Sorry for the delay, kipper3d, I just responded to your ticket about this issue. I’m posting the same response here for those who are interested:
The interface to apf.pex isn’t very friendly, so you might better off just writing your own bash script to modify /etc/apf/conf.apf. For example, you can’t simply open or close a port with one parameter to ~iworx/bin/apf.pex. You have to list all the ports you want open, each time:
~iworx/bin/apf.pex --set-inbound-tcp=21,22,25,80,110,143,443,993,995,2080,2443,3306,2200_2400,5000_5500,20 \ --set-outbound-tcp=22,25,80,443,2080,2443,3306,2200_2400,5000_5500,20 \
--set-inbound-udp=20,21,53,123,2200_2400,5000_5500 \
--set-outbound-udp=20,21,53,123,2200_2400,5000_5500
If you wanted to completey close the port range 5000-5500 (which was open on both TCP in and out and UDP in and out), you would have to do:
~iworx/bin/apf.pex --set-inbound-tcp=21,22,25,80,110,143,443,993,995,2080,2443,3306,2200_2400,20 \
--set-outbound-tcp=22,25,80,443,2080,2443,3306,2200_2400,20 \
--set-inbound-udp=20,21,53,123,2200_2400 \
--set-outbound-udp=20,21,53,123,2200_2400
Similarly, I don’t suggest using ~iworx/bin/shell.pex to manipulate shell users.
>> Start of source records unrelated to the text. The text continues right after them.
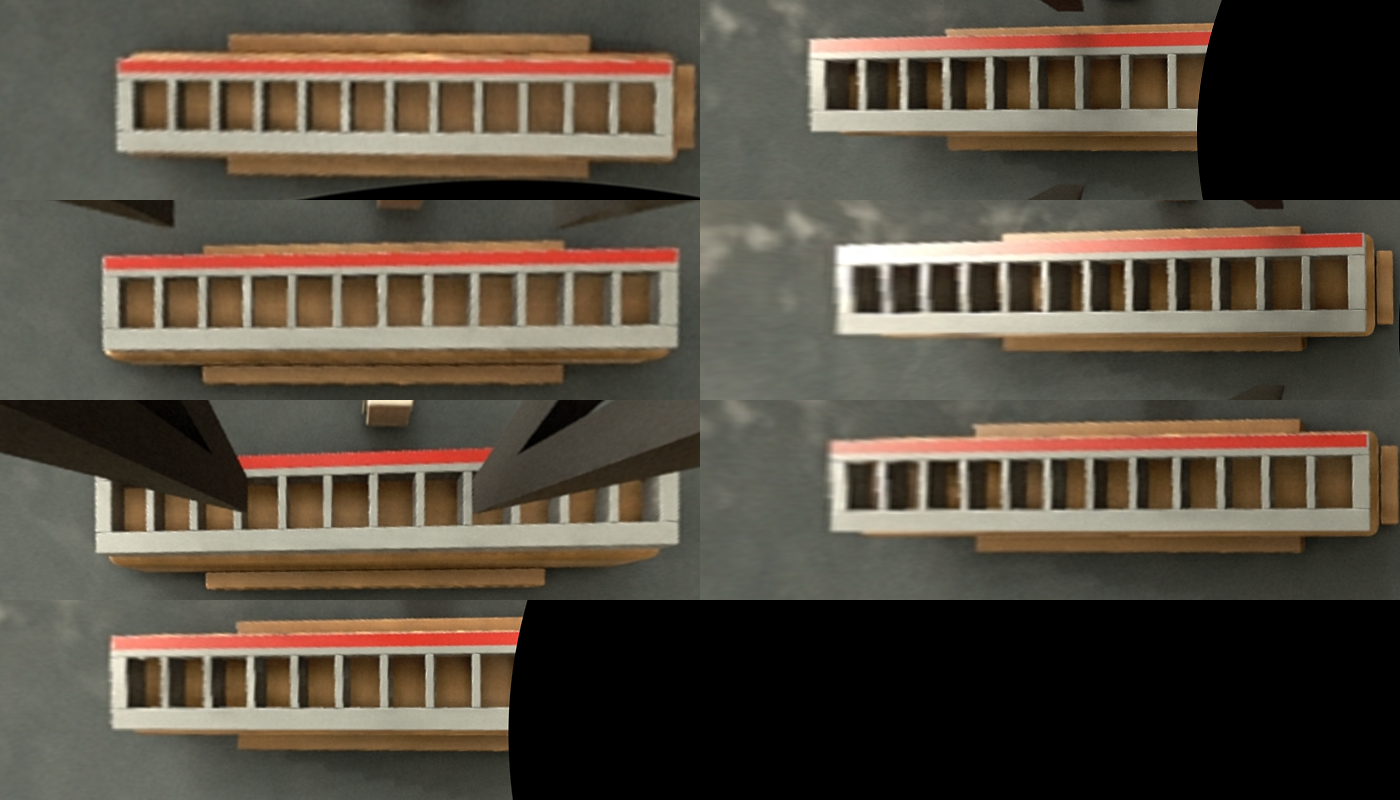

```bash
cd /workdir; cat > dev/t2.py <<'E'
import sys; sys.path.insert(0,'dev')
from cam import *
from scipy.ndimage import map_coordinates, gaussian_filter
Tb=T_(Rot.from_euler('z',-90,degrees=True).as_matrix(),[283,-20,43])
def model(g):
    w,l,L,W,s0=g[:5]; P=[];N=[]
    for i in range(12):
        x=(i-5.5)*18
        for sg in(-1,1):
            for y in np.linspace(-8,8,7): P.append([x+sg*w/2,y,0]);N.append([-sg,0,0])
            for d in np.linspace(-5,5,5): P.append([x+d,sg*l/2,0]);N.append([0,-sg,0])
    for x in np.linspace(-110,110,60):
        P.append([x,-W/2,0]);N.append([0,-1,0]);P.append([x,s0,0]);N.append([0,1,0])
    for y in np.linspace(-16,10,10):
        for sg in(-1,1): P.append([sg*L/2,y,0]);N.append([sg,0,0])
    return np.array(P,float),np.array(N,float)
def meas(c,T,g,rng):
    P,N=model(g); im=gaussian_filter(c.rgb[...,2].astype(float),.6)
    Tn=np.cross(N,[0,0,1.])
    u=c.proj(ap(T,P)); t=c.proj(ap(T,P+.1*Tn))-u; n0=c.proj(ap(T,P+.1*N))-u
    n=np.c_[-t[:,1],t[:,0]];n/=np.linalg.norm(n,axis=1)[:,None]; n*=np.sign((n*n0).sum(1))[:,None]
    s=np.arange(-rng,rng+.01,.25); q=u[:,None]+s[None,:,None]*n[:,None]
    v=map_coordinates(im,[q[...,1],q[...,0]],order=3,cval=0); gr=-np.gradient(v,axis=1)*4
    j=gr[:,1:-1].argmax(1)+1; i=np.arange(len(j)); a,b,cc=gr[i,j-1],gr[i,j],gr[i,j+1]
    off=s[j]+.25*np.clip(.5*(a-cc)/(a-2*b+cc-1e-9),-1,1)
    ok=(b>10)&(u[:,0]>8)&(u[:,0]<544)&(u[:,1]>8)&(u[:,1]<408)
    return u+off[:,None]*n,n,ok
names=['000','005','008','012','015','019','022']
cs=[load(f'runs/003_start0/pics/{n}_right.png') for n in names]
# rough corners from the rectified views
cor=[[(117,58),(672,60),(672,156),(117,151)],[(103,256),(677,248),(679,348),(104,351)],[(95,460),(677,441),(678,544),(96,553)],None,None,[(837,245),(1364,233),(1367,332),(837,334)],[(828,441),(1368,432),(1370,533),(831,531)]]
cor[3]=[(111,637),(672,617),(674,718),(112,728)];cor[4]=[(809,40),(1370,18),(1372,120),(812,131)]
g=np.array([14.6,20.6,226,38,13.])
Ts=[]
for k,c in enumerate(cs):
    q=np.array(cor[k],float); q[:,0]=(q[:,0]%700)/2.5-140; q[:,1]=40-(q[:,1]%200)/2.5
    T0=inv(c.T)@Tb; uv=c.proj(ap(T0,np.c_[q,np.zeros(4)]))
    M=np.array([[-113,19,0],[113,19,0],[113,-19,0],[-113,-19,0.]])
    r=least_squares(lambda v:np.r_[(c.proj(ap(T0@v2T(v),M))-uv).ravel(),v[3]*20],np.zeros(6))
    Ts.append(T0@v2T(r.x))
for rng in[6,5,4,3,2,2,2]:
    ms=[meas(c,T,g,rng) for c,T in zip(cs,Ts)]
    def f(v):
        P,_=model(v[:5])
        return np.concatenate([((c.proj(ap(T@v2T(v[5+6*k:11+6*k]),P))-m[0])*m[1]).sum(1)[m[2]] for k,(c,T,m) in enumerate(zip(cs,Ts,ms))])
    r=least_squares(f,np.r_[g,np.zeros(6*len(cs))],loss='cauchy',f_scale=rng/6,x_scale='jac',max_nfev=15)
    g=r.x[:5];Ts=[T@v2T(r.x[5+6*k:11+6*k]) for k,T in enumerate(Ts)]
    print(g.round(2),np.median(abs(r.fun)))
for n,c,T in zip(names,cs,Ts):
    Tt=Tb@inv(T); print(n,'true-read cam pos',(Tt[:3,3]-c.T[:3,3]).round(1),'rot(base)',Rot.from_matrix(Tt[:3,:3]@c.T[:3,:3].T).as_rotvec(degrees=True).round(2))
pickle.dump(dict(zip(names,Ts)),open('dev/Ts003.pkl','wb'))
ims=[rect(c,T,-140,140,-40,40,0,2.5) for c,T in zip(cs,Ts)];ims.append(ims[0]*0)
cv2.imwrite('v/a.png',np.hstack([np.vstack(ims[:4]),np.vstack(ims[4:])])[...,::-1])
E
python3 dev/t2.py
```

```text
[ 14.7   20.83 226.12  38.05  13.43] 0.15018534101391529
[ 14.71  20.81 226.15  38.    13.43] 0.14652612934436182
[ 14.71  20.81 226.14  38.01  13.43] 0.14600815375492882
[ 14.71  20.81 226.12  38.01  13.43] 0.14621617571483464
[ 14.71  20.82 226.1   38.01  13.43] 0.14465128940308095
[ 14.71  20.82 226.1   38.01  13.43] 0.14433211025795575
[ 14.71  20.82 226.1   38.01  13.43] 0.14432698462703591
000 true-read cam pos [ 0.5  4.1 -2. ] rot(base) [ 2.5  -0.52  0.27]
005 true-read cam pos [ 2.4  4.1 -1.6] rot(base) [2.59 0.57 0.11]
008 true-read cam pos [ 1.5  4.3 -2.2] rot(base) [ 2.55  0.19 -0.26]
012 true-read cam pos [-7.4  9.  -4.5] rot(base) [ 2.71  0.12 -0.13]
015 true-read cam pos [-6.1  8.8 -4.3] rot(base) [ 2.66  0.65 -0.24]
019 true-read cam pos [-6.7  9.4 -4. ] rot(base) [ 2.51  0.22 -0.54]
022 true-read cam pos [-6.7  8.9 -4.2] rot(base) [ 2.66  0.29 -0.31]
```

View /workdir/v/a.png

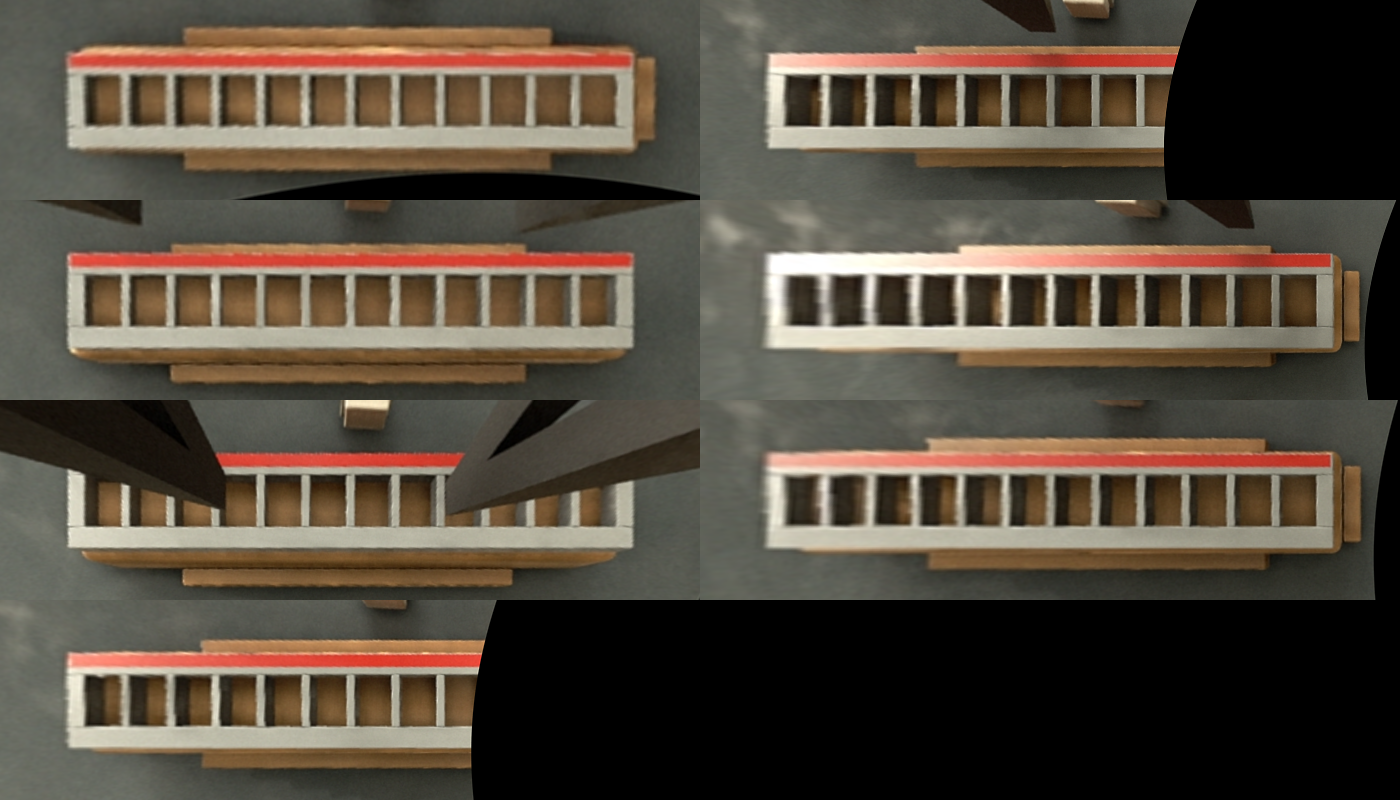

But, if you were still set on using the shell.pex command, you would do:
~iworx/bin/shell.pex --change-shell username=/bin/newshell
There are a few scripts in ~iworx/bin/ that do InterWorx specific operations (like listaccounts.pex and varpermsfix.pex), but for the most part the scripts in ~iworx/bin/ are wrapper scripts to get us access to system commands as the iworx user (for security reasons). In most cases, it’s best to write a bash script and use the system commands directly.